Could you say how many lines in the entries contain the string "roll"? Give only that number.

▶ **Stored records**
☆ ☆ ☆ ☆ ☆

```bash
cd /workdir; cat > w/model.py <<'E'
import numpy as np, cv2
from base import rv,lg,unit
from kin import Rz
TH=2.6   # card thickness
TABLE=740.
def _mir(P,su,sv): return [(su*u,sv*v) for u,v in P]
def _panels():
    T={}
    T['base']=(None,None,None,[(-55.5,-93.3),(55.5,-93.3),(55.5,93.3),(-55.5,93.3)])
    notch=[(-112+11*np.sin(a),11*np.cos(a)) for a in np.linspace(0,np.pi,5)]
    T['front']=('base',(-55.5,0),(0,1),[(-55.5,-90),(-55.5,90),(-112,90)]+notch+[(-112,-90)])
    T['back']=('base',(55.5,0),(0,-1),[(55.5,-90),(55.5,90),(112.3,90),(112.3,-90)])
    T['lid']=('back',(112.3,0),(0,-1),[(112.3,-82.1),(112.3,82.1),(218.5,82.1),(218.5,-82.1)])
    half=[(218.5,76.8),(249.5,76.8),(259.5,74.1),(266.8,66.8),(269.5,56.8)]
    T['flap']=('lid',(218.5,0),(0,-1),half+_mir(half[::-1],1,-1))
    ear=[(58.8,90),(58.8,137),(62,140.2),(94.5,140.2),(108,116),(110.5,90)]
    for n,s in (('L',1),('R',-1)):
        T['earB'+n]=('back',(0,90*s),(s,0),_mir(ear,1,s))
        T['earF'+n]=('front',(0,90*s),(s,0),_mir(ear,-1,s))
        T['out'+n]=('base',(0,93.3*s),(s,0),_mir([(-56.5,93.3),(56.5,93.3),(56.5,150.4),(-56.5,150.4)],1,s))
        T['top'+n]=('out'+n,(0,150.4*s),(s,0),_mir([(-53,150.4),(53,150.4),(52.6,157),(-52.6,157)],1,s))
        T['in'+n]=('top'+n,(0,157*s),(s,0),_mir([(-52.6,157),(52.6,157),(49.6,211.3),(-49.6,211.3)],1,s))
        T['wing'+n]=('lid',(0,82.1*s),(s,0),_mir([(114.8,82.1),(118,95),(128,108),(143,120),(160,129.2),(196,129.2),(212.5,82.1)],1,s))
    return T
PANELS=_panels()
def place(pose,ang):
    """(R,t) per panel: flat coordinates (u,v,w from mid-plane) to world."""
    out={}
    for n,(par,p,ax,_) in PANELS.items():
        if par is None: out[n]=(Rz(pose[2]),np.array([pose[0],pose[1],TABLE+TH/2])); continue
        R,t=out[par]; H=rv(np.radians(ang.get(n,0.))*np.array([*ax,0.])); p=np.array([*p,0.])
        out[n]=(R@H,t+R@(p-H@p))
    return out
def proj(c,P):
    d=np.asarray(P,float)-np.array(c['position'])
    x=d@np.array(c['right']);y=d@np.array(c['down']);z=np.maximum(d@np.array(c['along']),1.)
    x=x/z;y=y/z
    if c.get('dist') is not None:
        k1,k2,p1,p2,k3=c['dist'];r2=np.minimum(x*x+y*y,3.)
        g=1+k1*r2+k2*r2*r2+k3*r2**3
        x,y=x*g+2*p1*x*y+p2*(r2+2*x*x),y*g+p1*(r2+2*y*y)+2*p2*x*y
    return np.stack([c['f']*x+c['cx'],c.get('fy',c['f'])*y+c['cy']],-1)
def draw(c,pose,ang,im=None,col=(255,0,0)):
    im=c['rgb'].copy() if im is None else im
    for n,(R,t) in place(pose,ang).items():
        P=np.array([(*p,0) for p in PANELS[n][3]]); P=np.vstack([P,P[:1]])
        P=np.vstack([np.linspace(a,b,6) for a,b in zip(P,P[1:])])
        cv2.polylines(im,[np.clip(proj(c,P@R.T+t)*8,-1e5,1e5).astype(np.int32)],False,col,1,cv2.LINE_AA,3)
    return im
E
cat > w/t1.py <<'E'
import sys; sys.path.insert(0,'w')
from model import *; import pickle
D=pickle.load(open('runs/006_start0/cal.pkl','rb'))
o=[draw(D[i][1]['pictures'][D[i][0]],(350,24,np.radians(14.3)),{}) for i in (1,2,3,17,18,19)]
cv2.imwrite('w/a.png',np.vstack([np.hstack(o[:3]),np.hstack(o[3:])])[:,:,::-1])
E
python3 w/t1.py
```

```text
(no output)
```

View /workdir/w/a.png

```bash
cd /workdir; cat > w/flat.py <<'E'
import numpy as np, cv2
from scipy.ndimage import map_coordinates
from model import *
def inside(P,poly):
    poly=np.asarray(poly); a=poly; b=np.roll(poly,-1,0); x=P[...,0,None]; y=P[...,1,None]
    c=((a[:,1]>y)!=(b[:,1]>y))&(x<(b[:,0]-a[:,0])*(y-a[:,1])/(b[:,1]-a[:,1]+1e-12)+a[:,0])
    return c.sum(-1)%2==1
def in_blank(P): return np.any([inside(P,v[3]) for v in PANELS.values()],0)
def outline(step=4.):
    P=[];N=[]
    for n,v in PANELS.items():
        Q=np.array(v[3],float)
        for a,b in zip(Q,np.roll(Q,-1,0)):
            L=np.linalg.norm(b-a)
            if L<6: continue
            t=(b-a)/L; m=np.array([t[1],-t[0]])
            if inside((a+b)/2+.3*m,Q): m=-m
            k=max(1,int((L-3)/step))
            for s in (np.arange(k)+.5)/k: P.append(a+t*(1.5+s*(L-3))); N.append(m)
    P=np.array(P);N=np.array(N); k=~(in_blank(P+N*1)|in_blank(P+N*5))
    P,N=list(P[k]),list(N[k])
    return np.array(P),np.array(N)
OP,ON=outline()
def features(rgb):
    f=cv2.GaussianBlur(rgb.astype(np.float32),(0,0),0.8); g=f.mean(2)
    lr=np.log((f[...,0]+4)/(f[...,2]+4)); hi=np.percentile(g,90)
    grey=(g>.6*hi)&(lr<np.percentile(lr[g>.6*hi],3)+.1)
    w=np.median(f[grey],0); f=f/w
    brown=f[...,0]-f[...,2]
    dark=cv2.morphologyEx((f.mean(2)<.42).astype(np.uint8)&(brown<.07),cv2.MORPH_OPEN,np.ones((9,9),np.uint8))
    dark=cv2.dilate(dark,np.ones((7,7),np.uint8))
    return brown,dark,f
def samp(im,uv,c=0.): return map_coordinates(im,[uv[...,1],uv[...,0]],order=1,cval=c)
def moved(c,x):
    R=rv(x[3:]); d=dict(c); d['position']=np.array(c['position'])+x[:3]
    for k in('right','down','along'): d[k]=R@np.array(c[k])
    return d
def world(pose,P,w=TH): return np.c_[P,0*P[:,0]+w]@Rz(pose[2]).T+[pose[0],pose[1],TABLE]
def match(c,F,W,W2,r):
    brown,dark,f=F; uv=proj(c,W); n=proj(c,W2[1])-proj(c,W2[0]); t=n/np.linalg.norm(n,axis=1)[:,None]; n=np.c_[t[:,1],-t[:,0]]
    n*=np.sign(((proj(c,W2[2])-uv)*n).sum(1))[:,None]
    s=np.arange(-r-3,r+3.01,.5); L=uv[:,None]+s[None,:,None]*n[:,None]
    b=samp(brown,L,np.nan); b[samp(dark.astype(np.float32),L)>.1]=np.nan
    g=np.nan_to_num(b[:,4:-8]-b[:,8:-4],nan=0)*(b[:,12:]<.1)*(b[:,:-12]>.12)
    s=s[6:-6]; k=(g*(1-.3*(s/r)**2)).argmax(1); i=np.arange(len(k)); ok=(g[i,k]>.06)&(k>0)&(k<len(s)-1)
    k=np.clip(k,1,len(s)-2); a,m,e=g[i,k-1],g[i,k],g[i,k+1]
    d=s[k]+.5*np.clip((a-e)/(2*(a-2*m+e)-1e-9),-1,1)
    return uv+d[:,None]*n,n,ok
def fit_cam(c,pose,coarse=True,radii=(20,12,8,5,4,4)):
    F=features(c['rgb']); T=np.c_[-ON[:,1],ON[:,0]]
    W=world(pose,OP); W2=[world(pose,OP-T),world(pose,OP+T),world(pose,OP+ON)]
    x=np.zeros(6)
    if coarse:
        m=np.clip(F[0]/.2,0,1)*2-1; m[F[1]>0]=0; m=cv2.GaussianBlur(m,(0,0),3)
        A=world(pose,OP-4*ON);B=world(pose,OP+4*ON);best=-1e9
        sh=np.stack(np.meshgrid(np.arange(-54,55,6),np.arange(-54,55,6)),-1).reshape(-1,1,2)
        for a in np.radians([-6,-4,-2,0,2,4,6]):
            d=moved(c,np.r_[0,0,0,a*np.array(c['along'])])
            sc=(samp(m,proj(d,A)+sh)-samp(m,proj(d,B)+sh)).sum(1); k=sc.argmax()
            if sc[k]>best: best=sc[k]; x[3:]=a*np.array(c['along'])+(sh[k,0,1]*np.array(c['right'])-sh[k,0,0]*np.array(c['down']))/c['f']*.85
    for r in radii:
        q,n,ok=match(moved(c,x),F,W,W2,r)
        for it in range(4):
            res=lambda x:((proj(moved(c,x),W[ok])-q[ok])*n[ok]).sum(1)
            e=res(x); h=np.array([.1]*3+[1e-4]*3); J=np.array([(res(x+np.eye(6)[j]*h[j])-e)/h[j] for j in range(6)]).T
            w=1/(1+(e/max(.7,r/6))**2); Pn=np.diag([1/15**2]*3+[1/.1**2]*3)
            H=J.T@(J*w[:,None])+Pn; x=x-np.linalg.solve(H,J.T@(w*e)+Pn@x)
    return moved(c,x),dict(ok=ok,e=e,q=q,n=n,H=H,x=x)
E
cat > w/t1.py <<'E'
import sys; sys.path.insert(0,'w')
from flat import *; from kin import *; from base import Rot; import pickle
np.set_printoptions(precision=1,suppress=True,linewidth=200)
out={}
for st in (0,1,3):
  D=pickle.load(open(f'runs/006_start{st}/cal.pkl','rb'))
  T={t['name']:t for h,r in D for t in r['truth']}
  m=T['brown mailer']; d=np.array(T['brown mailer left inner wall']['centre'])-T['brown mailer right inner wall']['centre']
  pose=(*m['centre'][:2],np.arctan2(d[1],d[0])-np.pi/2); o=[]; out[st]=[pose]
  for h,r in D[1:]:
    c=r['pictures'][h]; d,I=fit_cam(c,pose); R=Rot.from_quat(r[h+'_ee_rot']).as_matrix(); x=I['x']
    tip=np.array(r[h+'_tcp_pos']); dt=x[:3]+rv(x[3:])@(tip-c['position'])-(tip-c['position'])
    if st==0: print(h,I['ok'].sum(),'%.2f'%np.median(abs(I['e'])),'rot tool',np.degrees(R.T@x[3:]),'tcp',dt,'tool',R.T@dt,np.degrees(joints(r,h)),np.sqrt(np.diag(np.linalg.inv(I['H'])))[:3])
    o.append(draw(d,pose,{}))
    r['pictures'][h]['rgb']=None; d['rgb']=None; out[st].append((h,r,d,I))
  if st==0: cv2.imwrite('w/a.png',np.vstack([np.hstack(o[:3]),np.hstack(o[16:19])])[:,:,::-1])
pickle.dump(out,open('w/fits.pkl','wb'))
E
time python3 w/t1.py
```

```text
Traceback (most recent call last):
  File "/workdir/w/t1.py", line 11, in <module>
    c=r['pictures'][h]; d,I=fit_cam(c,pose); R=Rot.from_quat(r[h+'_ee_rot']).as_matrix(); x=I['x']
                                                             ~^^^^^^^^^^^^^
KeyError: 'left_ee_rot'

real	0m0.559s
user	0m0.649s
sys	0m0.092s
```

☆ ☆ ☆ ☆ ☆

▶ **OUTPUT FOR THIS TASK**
2